Brexit輸入関税・VAT計算機
Brexit後のイギリス・EU間の取引にかかる税金と総費用を予測します。
輸入トータルコスト推算
Brexit後の貿易ガイド:イギリス・EU間の関税とVATの仕組み
2021年1月1日、イギリスはEUの単一市場および関税同盟から正式に離脱しました。これにより、かつて「国内取引」のようにスムーズだったイギリスとEU諸国間の商品の移動は、すべて「輸出入」として扱われることになりました。

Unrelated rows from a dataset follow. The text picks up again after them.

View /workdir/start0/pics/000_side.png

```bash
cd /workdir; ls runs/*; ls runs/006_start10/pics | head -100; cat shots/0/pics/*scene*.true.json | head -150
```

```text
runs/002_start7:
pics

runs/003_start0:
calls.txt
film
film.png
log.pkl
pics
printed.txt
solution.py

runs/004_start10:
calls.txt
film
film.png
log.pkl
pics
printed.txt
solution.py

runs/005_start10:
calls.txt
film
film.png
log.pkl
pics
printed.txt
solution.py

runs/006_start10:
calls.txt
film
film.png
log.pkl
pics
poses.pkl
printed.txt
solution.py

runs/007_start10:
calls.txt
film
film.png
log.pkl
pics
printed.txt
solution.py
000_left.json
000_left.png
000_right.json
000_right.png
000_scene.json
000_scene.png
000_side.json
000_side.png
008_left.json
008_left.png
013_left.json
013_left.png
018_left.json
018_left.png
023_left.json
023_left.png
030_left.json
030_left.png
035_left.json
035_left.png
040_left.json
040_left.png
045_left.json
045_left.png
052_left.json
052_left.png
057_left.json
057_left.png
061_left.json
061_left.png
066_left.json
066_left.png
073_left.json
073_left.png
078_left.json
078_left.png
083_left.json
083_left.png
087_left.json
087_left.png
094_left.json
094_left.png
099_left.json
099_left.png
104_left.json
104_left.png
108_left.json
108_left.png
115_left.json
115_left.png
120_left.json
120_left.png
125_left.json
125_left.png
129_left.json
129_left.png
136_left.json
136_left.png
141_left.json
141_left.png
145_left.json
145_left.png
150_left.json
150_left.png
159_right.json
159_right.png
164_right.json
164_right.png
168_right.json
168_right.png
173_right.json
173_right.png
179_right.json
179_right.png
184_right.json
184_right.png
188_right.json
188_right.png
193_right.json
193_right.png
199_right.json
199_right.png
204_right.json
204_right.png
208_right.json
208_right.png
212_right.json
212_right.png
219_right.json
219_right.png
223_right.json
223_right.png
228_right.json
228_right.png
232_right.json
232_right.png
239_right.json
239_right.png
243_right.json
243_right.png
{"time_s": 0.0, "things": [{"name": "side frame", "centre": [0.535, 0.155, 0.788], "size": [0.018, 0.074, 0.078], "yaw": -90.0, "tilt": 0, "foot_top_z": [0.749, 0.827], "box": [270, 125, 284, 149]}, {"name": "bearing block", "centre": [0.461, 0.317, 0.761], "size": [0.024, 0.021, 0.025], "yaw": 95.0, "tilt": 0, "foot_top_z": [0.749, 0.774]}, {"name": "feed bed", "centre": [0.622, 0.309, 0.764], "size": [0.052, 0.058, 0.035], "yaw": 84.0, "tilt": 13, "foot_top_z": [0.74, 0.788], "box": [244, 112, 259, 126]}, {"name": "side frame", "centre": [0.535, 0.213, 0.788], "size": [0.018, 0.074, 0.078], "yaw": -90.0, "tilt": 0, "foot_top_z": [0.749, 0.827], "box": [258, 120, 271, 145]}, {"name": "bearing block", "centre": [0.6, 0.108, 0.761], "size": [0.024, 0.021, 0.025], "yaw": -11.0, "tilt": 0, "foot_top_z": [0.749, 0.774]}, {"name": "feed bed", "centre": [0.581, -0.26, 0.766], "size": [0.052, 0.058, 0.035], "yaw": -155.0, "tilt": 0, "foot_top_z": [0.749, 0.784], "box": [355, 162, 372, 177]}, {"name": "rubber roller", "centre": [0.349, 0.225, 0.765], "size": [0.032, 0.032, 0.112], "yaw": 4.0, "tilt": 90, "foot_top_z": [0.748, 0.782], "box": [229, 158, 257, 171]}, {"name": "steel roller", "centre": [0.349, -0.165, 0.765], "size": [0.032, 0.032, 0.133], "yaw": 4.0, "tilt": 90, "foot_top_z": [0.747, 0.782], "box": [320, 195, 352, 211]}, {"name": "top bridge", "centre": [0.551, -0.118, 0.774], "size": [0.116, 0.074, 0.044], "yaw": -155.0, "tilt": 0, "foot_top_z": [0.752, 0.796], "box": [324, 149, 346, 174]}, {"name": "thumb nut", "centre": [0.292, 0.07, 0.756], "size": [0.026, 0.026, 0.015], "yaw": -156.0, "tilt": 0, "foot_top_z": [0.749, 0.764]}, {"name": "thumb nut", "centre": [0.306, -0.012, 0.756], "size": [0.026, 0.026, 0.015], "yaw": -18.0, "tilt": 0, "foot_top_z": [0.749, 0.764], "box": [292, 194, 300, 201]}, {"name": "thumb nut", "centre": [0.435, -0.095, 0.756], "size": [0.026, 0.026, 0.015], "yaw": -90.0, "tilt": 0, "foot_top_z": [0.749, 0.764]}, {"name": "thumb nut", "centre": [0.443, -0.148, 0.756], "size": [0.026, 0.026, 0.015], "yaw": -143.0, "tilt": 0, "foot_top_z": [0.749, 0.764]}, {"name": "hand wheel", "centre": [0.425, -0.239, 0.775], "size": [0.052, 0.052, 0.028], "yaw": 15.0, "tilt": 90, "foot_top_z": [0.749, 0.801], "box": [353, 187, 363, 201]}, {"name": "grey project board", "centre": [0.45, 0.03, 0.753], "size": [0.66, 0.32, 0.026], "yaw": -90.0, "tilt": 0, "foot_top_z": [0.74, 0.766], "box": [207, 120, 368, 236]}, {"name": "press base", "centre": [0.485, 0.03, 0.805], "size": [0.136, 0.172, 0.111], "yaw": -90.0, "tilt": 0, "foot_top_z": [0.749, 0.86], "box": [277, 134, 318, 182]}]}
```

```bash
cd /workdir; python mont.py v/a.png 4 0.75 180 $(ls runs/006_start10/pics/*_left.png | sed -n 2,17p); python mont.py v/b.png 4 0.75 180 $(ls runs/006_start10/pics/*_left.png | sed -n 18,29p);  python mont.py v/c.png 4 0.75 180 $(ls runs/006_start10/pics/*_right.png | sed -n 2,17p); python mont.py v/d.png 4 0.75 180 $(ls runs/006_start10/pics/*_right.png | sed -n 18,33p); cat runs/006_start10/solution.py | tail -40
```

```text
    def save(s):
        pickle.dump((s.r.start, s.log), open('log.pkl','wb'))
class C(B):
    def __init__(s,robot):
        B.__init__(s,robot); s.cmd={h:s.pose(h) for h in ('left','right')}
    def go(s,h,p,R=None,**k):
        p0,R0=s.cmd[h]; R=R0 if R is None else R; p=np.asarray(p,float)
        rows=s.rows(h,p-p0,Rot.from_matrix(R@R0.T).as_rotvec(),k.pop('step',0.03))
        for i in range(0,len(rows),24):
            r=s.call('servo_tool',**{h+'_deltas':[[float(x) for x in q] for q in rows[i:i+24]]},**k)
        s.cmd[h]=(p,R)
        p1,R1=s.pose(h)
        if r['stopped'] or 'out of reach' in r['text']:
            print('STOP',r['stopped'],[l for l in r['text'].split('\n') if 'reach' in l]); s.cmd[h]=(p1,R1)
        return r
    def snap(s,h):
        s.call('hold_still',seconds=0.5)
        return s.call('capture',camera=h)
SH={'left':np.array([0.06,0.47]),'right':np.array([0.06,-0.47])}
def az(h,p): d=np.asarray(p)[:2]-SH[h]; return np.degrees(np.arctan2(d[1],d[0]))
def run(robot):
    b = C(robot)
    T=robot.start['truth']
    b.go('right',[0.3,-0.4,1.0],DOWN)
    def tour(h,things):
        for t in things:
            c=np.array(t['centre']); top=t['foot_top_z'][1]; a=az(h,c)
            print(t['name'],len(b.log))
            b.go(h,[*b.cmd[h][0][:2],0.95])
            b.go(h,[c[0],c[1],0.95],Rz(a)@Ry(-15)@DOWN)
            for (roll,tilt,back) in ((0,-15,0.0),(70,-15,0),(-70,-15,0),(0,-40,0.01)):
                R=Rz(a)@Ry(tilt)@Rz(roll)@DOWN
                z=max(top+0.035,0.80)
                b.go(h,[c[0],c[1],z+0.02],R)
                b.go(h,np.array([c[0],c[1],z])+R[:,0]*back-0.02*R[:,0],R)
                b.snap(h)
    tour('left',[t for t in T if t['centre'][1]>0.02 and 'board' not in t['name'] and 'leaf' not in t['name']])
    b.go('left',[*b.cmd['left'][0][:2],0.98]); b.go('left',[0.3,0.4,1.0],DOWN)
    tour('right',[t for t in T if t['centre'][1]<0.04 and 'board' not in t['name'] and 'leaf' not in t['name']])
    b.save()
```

この変化は、ビジネスの現場だけでなく、海外通販を利用する個人ユーザーにも大きな影響を及ぼしています。本記事では、ポスト離脱期における関税計算のポイントと、覚えておくべき重要用語を徹底解説します。
1. 関税がかかる場合とかからない場合
イギリスとEUの間には「貿易協力協定(TCA)」が締結されており、基本的には**関税ゼロ(無関税)**での取引が維持されています。しかし、これには「原産地規則」という厳しい条件があります。
原産地規則(Rules of Origin)とは?
単にイギリスから発送されたというだけでは無関税にはなりません。その商品の価値の大部分がイギリス(またはEU)国内で生み出されたものである必要があります。例えば、中国製の部品をイギリスで箱に詰めただけのものをEUに送る場合、それは「中国製」とみなされ、所定の関税が課されます。
2. 課税価格(Customs Value)の計算方法
関税やVATは、商品そのものの代金にだけかかるわけではありません。一般的に以下の合計が「課税価格」となります。
- 商品代金: 実際の取引価格
- 送料: 輸出入にかかる運賃
- 保険料: 運送保険などの費用
- その他: 梱包費や手数料など
当計算機では、これらを合算して「関税額」を算出し、その関税額を含めた合計に対して「VAT」を計算します。これが国際標準の算出フローです。
3. VAT(付加価値税)の扱い
離脱後、最も混乱を招いたのがVATの支払いです。イギリスからEUへ送る場合、イギリス国内のVAT(20%)は免税(ゼロレート)となりますが、代わりに**輸入先の国でのVAT**を支払う必要があります。
これは、商品を受け取る際に配送業者から請求されることが多く、想定外の出費としてトラブルになりやすいポイントです。企業間取引(B2B)の場合は、VATの「後払い申告(PVA)」という制度を利用してキャッシュフローを改善することも可能ですが、事前のEORI番号取得が必須となります。
4. 手続きに必要な「EORI番号」と「HSコード」
Brexit後の貿易において、以下の2つは避けて通れません。
- EORI番号(事業者識別番号): 通関手続きで事業者を特定するためのIDです。イギリス用とEU用の2種類が必要になる場合があります。
- HSコード(商品分類コード): 世界共通の番号で、その商品が「何か」を税関に示すものです。この番号によって関税率が決まります。正しく分類しないと、過剰な税金を払ったり、罰金を科されたりするリスクがあります。
5. 個人が越境EC(海外購入)を利用する際の注意点
イギリスのブランドから直接商品を購入する場合、以下の点に注意してください。
- 135ポンド(約150ユーロ)の壁: 低額商品の場合、決済時にVATが徴収される仕組みになっています。それを超えると、輸入時に徴収されます。
- 通関手数料: 税金以外に、DHLやFedExなどの配送業者が「通関代行手数料」として10ポンド〜20ポンド程度を上乗せして請求することが一般的です。
- ギフト扱い: 家族からの贈り物なども、金額によっては課税対象となります。
最新情報をチェック
貿易ルールは政治情勢により随時変更されます。特に「ウィンザー枠組み」などの北アイルランド関連のルールは複雑です。正確な税率や手続きについては、常に公式の政府ウェブサイト(GOV.UK等)を確認してください。
まとめ
Brexitは、イギリス・EU間の貿易に新たな壁を作りましたが、ルールを正しく理解し、事前にコストをシミュレーションしておくことで、ビジネスの遅延や予期せぬコスト増を防ぐことができます。当計算機を活用して、健全な国際取引の一助としていただければ幸いです。